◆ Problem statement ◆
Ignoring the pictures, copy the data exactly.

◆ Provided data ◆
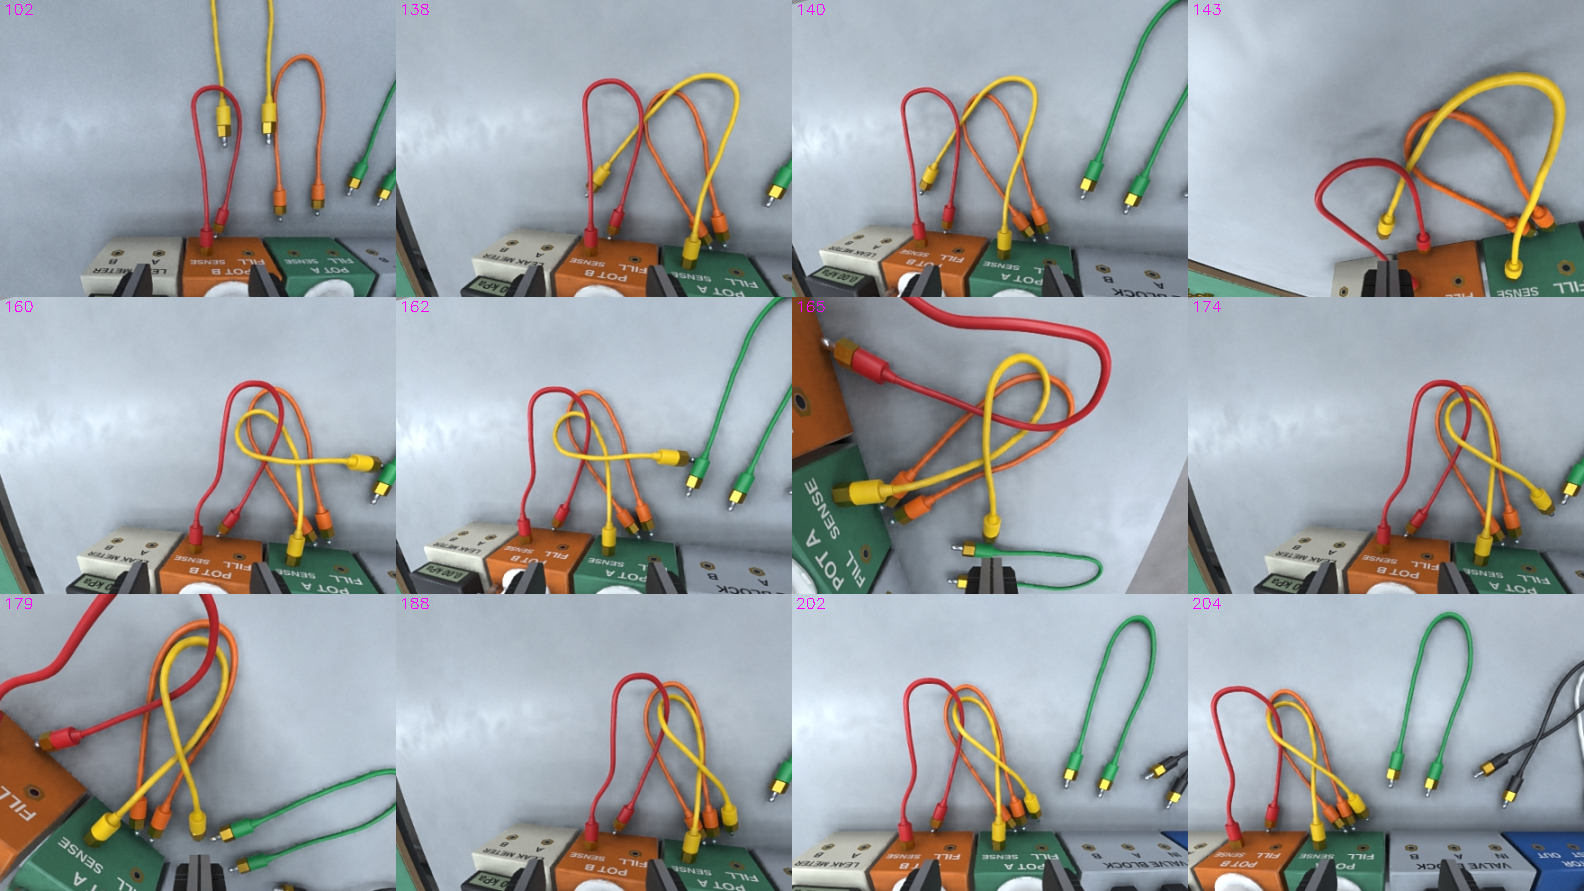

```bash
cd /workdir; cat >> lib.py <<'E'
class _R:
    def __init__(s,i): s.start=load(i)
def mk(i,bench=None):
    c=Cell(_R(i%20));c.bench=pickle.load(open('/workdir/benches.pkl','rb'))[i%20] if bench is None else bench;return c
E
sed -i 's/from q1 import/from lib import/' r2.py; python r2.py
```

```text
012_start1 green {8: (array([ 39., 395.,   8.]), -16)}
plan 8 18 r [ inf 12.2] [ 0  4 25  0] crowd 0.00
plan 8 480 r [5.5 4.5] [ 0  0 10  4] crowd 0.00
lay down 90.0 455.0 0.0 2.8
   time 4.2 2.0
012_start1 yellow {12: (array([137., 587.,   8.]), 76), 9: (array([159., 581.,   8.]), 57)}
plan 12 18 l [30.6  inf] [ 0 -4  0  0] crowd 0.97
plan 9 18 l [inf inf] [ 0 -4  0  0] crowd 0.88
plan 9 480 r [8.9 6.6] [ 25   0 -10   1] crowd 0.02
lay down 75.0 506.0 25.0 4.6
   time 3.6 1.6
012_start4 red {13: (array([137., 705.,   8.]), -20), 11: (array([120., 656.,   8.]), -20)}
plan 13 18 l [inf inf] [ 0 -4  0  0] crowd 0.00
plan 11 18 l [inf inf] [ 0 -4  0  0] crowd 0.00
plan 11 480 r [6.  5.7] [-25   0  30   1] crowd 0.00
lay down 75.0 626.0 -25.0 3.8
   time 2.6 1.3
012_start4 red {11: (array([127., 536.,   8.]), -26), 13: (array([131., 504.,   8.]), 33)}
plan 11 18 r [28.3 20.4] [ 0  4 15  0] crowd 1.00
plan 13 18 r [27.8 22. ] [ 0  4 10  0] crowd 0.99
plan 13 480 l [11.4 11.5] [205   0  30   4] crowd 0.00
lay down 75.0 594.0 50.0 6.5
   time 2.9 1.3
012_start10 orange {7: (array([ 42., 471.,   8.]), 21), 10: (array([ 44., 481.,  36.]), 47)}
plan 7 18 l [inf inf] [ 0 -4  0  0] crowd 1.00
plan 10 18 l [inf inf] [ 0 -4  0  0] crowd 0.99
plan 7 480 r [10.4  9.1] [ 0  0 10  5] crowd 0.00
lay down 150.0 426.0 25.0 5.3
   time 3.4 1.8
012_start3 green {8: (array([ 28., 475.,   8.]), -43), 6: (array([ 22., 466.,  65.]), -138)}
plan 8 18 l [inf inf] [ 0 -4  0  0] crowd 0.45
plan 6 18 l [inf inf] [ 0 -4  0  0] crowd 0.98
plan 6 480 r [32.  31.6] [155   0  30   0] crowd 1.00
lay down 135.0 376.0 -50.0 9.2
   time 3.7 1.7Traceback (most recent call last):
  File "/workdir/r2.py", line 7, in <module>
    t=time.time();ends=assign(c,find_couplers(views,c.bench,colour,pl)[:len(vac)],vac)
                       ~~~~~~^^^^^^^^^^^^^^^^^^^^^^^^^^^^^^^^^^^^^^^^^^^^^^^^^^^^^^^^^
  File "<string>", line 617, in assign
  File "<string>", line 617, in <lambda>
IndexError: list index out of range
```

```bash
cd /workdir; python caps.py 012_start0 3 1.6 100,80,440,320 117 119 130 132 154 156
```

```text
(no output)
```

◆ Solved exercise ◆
```bash
cd /workdir; cat >> lib.py <<'E'
class _R:
    def __init__(s,i): s.start=load(i)
def mk(i,bench=None):
    c=Cell(_R(i%20));c.bench=pickle.load(open('/workdir/benches.pkl','rb'))[i%20] if bench is None else bench;return c
E
sed -i 's/from q1 import/from lib import/' r2.py; python r2.py
```

```text
012_start1 green {8: (array([ 39., 395.,   8.]), -16)}
plan 8 18 r [ inf 12.2] [ 0  4 25  0] crowd 0.00
plan 8 480 r [5.5 4.5] [ 0  0 10  4] crowd 0.00
lay down 90.0 455.0 0.0 2.8
   time 4.2 2.0
012_start1 yellow {12: (array([137., 587.,   8.]), 76), 9: (array([159., 581.,   8.]), 57)}
plan 12 18 l [30.6  inf] [ 0 -4  0  0] crowd 0.97
plan 9 18 l [inf inf] [ 0 -4  0  0] crowd 0.88
plan 9 480 r [8.9 6.6] [ 25   0 -10   1] crowd 0.02
lay down 75.0 506.0 25.0 4.6
   time 3.6 1.6
012_start4 red {13: (array([137., 705.,   8.]), -20), 11: (array([120., 656.,   8.]), -20)}
plan 13 18 l [inf inf] [ 0 -4  0  0] crowd 0.00
plan 11 18 l [inf inf] [ 0 -4  0  0] crowd 0.00
plan 11 480 r [6.  5.7] [-25   0  30   1] crowd 0.00
lay down 75.0 626.0 -25.0 3.8
   time 2.6 1.3
012_start4 red {11: (array([127., 536.,   8.]), -26), 13: (array([131., 504.,   8.]), 33)}
plan 11 18 r [28.3 20.4] [ 0  4 15  0] crowd 1.00
plan 13 18 r [27.8 22. ] [ 0  4 10  0] crowd 0.99
plan 13 480 l [11.4 11.5] [205   0  30   4] crowd 0.00
lay down 75.0 594.0 50.0 6.5
   time 2.9 1.3
012_start10 orange {7: (array([ 42., 471.,   8.]), 21), 10: (array([ 44., 481.,  36.]), 47)}
plan 7 18 l [inf inf] [ 0 -4  0  0] crowd 1.00
plan 10 18 l [inf inf] [ 0 -4  0  0] crowd 0.99
plan 7 480 r [10.4  9.1] [ 0  0 10  5] crowd 0.00
lay down 150.0 426.0 25.0 5.3
   time 3.4 1.8
012_start3 green {8: (array([ 28., 475.,   8.]), -43), 6: (array([ 22., 466.,  65.]), -138)}
plan 8 18 l [inf inf] [ 0 -4  0  0] crowd 0.45
plan 6 18 l [inf inf] [ 0 -4  0  0] crowd 0.98
plan 6 480 r [32.  31.6] [155   0  30   0] crowd 1.00
lay down 135.0 376.0 -50.0 9.2
   time 3.7 1.7Traceback (most recent call last):
  File "/workdir/r2.py", line 7, in <module>
    t=time.time();ends=assign(c,find_couplers(views,c.bench,colour,pl)[:len(vac)],vac)
                       ~~~~~~^^^^^^^^^^^^^^^^^^^^^^^^^^^^^^^^^^^^^^^^^^^^^^^^^^^^^^^^^
  File "<string>", line 617, in assign
  File "<string>", line 617, in <lambda>
IndexError: list index out of range
```

```bash
cd /workdir; python caps.py 012_start0 3 1.6 100,80,440,320 117 119 130 132 154 156
```

```text
(no output)
```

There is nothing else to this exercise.